Fonti: Pictet Asset Management, FMI World Economics Outlook, ottobre 2020 / Pictet Asset Management, BIS, ultimo aggiornamento dicembre 2020 in base ai dati del secondo trimestre 2020
Negli anni passati un crescente numero di gestori si è mosso per colmare la domanda da parte degli investitori verso questa asset class. La società di ricerca Cerulli Associates rileva che la raccolta netta degli operatori di risparmio gestito su questa asset class (attraverso fondi domiciliati in Europa) è cresciuta da 2,1 miliardi di euro nel 2019 a 6,2 miliardi del 2020, e le masse in gestione (asset under management, o aum) sono cresciuti dell’80% arrivando a toccare quota 18 miliardi di euro.

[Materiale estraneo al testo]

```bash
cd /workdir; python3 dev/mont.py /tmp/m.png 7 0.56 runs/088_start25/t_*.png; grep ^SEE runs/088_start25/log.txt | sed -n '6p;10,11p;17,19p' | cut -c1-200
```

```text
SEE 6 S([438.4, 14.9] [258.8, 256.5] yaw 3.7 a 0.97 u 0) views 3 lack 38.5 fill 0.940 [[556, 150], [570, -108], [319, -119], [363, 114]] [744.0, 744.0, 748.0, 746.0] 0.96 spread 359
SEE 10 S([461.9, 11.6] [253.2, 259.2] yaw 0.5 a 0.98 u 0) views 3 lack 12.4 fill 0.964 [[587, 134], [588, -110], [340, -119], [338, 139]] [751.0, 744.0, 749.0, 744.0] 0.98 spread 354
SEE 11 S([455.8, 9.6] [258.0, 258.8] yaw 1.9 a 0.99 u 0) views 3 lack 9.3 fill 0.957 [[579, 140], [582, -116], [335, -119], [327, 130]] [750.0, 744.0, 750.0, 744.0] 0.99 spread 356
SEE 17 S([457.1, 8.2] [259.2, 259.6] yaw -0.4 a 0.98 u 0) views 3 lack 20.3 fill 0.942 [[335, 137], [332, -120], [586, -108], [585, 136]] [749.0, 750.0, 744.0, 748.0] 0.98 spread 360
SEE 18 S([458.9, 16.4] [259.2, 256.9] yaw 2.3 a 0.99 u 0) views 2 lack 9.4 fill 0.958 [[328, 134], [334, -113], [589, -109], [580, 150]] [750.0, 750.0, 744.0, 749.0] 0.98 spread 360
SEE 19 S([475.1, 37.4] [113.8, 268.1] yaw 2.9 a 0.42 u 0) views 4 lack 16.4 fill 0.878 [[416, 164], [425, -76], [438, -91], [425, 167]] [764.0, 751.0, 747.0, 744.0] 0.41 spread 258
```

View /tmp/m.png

Le potenzialità per un’ulteriore espansione ci sono tutte. Nel 2021, “nonostante da inizio anno ad oggi i mercati dei titoli di stato a livello globale hanno assistito a un sell-off trainato da un forte aumento dei rendimenti statunitensi, i titoli di stato cinesi, invece, si sono mossi a malapena, in parte a causa di una divergenza nella traiettoria della ripresa economica cinese, in parte per via degli afflussi di capitali stranieri”, esaminano Michele Barlow, a capo della ricerca per l’area Apac, e Yichan Shu, senior investment strategist, entrambi per State Street Global Advisors.

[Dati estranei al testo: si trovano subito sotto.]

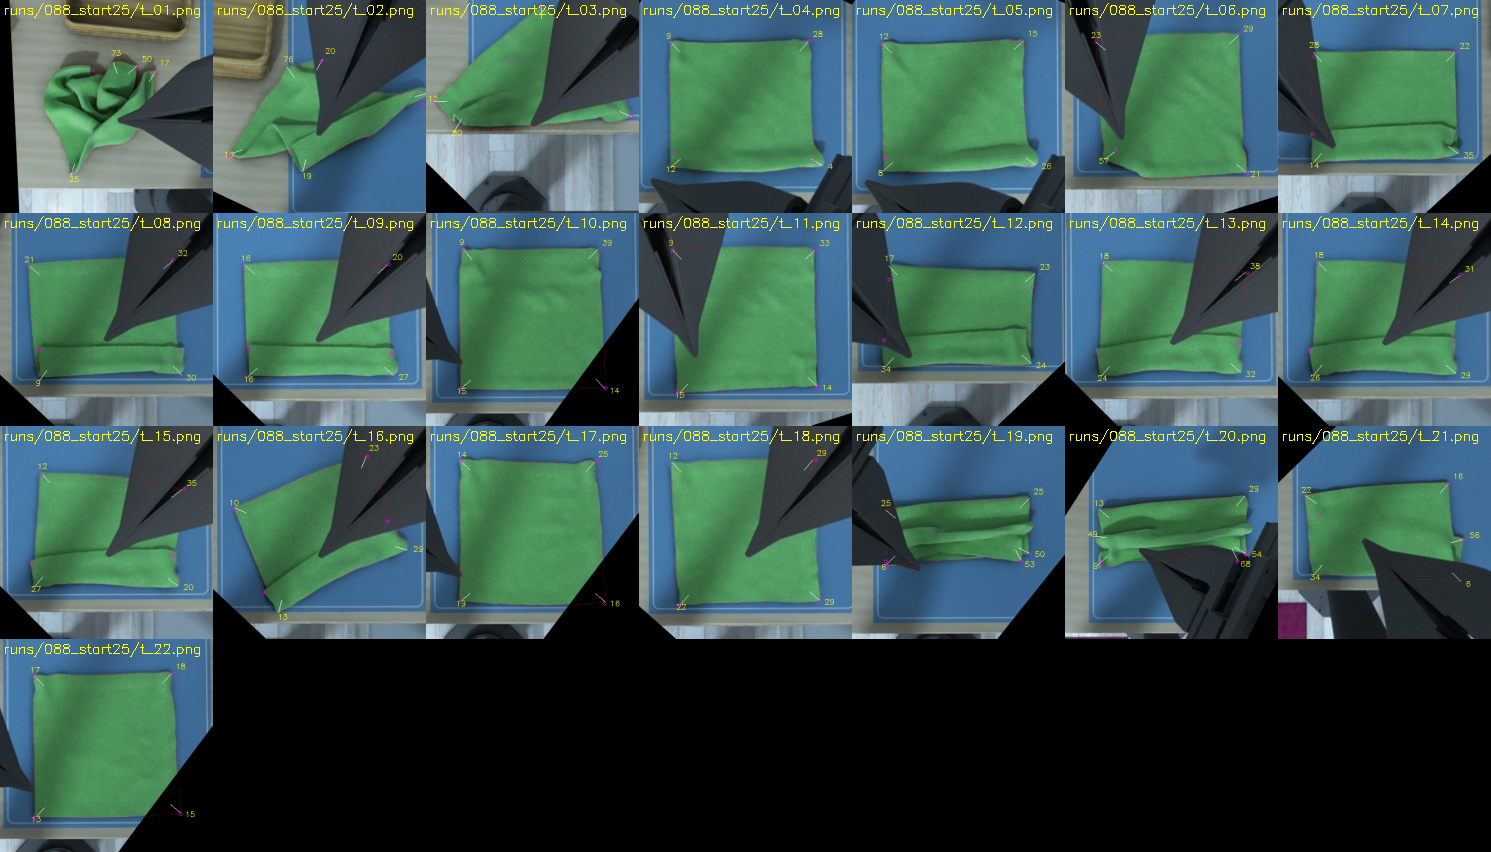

“Rimane comunque un mercato difficile da approcciare per un investitore straniero”, osserva però Stephen Li Jen, Ceo di Eurizon SLJ Capital, che annovera fra i vantaggi di un investimento sul debito cinese attraverso uno strumento di risparmio gestito il fatto di poter controbilanciare gli altri asset che gli investitori in euro potrebbero avere nei loro portafogli. “[Su questa asset class] è particolarmente importante affidarsi a professionisti in grado di comprenderlo. Su queste premesse in Eurizon è stato creato Eurizon Fund – Bond Aggregate RMB, un comparto specializzato nell’investimento in obbligazioni denominate in renmimbi che è diventato in breve tempo uno dei più grandi fondi comuni specializzati su questa asset class al di fuori della Cina e che a fine febbraio 2021 ha acquisito le 5 stelle Morningstar”, spiega a FocusRisparmio.
Durante il 2020 ci sono stati alcuni casi di default nelle imprese cinesi a controllo statale. L’impatto sul resto del mercato però non è stato così ampio. “Oggi l’obiettivo del governo centrale a Pechino è anche quello di imporre una maggiore disciplina agli emittenti corporate, per evitare che si ripeta quanto accaduto negli ultimi mesi del 2020, quando un’ondata di insolvenze ha avuto l’effetto a catena di rallentare i flussi provenienti dagli investitori”, chiosa Fabrizio Zumbo, capo della ricerca di Cerulli Associates.
“L’economia cinese è sulla buona strada per superare le economie dell’Ue e degli Usa anche in anticipo rispetto a quanto era stato previsto prima della pandemia – conclude Li Jen di Eurizon SLJ Capital –. La Cina continuerà a contare su riforme strutturali, non su stimoli monetari o fiscali, per spingere la sua crescita”.